Nous allons reprendre ce que nous avions initialement prévu, c’est-à-dire envoyer ces volontaires dans quatre situations climatiques différentes pendant 30 jours et étudier leurs réactions. De manière plus générale, la mission de Deep Time doit être reconduite. Nous ne pouvons pas obtenir des résultats définitifs sur un seul groupe. J’aimerais le faire mais j’espère aussi que d’autres équipes scientifiques le feront pour comparer.

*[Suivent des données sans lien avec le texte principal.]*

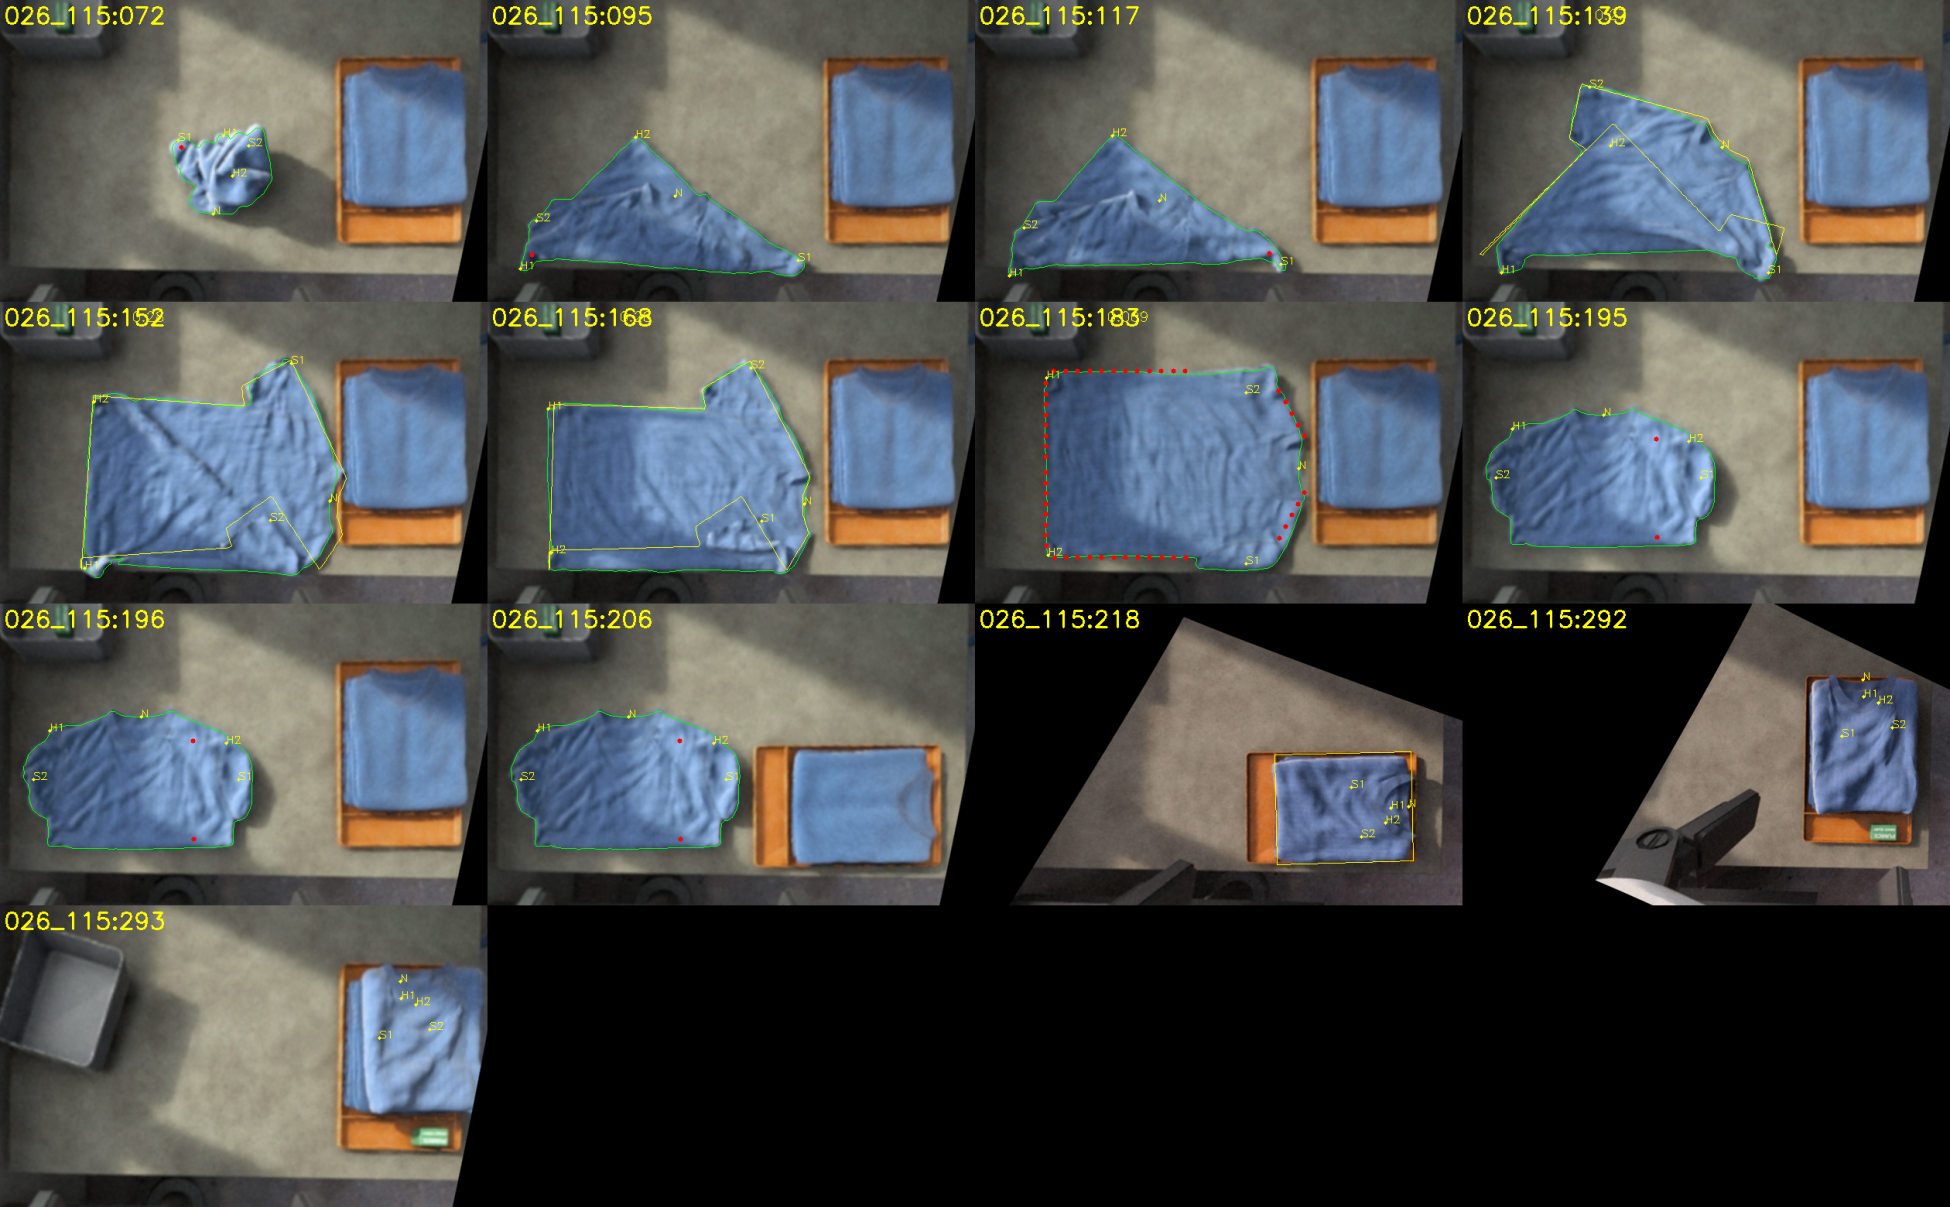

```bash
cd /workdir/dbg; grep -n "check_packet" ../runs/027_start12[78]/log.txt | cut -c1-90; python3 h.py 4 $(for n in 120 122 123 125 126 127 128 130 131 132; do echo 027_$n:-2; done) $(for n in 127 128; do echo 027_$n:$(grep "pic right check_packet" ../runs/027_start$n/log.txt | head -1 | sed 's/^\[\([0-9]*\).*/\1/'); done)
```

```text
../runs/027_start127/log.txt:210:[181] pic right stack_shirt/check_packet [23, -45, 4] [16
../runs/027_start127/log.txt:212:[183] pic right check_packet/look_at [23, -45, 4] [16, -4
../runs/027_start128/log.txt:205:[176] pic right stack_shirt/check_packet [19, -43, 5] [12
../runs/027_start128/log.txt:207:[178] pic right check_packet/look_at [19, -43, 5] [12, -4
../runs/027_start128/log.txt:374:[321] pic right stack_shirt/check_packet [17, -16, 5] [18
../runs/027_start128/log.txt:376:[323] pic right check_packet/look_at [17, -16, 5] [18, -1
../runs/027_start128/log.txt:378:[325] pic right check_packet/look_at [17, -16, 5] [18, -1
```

- Que retenez-vous de ces 40 jours ?

Il était important de monter cette expérience maintenant. On a vu avec la curiosité qu’elle a suscitée que les Français ont besoin que nous leur donnions de l’espoir. Nous nous en sommes rendus compte dans la grotte : un groupe humain ne fonctionne pas bien s’il n’a pas de but, d’espoir. Il est important de créer des choses malgré la situation actuelle pour ne pas baisser les bras. Nous sommes plusieurs, et j’en faisais partie, à avoir fait pousser des plantes. Tous les matins, j’allais allumer les lumières pour qu’elles aient de la lumière et je l’éteignais en allant me coucher. Lorsque les premières pousses, que l’on n’imaginait pas possible dans un tel environnement, sont apparues, cela nous a procuré beaucoup de bonheur. Trouver des raisons d'aimer quelque chose pour se donner de la volonté est quelque chose qui fonctionne.